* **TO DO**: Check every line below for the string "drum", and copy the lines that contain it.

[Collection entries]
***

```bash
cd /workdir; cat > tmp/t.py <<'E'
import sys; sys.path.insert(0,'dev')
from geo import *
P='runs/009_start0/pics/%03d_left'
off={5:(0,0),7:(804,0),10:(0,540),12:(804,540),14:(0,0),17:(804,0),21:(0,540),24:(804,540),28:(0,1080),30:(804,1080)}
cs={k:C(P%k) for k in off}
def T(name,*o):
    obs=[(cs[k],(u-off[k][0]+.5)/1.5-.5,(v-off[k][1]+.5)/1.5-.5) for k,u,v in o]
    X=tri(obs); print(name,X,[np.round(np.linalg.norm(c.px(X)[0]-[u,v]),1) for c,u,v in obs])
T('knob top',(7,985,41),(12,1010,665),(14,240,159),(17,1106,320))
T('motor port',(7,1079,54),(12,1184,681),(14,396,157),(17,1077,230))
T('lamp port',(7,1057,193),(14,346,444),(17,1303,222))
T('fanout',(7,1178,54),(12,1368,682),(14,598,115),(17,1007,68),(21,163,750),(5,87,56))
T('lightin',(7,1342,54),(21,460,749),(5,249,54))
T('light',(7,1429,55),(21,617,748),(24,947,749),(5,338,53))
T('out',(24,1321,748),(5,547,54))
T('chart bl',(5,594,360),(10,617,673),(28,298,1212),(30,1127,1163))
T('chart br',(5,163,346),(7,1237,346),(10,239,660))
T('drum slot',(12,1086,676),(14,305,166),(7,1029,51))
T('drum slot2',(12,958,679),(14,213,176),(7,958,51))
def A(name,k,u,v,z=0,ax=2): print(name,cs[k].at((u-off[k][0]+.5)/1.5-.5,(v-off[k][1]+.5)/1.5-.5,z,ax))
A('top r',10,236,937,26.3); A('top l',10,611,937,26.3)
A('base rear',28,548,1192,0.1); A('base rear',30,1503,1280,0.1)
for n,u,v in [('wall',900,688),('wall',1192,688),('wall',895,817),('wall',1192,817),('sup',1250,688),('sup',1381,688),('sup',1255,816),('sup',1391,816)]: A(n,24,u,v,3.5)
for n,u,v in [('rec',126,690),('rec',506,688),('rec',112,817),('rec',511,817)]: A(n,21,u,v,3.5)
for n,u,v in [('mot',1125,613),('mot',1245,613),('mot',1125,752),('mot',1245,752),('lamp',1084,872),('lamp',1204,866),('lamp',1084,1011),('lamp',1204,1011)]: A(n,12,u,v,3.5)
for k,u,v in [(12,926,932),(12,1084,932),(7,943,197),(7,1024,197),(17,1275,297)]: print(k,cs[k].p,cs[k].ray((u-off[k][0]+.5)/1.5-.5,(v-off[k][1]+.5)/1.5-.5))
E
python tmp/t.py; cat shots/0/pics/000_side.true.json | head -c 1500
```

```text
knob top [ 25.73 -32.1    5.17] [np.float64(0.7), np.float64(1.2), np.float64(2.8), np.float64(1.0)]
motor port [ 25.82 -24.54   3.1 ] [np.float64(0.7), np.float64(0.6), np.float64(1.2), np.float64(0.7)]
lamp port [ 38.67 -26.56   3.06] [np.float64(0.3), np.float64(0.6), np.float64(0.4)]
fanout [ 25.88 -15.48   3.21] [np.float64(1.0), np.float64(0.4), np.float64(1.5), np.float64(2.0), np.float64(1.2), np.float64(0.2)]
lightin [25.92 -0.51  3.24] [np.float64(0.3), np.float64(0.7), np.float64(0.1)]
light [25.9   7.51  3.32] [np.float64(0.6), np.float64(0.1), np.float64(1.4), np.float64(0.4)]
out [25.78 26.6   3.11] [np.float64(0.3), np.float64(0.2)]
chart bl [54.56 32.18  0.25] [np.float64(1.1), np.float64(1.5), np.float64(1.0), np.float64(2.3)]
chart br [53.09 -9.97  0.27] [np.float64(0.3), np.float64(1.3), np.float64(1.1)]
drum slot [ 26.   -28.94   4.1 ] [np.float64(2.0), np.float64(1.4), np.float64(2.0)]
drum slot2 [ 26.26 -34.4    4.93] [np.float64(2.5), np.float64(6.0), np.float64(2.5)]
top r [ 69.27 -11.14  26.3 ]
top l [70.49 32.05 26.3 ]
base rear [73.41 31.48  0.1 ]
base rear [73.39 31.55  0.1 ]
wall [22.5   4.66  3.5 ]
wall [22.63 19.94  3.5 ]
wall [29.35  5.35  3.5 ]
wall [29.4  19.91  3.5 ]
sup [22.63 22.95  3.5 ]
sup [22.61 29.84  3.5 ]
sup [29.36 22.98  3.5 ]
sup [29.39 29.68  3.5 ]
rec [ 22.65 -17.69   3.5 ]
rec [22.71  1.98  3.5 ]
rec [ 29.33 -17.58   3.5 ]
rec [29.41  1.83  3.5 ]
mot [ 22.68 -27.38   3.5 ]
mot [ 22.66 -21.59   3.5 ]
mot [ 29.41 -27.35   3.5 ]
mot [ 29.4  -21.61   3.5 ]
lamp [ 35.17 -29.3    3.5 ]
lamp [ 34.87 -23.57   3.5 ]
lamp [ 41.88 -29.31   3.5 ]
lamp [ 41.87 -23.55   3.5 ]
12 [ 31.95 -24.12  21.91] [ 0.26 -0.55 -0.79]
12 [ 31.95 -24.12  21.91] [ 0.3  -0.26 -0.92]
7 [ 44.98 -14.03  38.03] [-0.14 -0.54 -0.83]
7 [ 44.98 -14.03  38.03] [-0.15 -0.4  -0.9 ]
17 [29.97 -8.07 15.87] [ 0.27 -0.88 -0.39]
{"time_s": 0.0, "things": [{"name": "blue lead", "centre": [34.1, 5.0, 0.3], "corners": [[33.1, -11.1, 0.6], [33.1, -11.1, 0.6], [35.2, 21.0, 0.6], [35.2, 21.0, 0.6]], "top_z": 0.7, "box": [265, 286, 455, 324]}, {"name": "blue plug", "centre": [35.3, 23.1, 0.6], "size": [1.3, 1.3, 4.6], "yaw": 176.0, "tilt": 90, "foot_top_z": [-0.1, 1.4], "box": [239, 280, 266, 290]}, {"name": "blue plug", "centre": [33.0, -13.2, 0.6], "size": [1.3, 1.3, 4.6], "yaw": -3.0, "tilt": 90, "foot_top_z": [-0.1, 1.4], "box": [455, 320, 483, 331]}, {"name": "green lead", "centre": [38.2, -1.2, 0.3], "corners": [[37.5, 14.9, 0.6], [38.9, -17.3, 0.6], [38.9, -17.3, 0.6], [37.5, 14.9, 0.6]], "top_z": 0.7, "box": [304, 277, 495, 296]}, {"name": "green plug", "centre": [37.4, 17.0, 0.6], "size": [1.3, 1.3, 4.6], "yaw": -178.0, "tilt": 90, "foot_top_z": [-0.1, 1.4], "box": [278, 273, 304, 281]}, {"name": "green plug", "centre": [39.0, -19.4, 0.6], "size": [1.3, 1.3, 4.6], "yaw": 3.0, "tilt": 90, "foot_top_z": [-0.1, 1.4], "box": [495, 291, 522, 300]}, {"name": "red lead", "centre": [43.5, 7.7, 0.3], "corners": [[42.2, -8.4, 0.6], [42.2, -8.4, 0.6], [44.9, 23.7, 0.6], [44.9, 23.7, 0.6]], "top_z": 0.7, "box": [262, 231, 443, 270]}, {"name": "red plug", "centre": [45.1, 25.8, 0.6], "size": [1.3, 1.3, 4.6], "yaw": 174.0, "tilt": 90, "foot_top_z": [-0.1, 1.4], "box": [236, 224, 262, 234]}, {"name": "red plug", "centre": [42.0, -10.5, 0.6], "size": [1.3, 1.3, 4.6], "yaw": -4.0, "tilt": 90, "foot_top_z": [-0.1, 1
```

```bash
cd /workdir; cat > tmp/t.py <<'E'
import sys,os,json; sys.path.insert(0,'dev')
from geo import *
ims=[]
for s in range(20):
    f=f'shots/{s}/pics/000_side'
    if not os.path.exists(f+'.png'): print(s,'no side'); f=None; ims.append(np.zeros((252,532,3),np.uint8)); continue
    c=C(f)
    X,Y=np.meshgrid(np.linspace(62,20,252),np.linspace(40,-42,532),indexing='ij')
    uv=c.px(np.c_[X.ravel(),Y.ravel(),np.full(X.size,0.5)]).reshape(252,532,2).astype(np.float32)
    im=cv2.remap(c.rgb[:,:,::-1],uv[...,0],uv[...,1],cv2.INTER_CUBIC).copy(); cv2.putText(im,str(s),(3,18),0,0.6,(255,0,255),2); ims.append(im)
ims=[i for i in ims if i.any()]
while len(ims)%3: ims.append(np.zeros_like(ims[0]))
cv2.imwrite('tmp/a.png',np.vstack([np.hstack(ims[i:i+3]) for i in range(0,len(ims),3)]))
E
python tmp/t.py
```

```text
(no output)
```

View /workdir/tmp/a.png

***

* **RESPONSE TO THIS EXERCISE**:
T('drum slot',(12,1086,676),(14,305,166),(7,1029,51))
T('drum slot2',(12,958,679),(14,213,176),(7,958,51))
drum slot [ 26.   -28.94   4.1 ] [np.float64(2.0), np.float64(1.4), np.float64(2.0)]
drum slot2 [ 26.26 -34.4    4.93] [np.float64(2.5), np.float64(6.0), np.float64(2.5)]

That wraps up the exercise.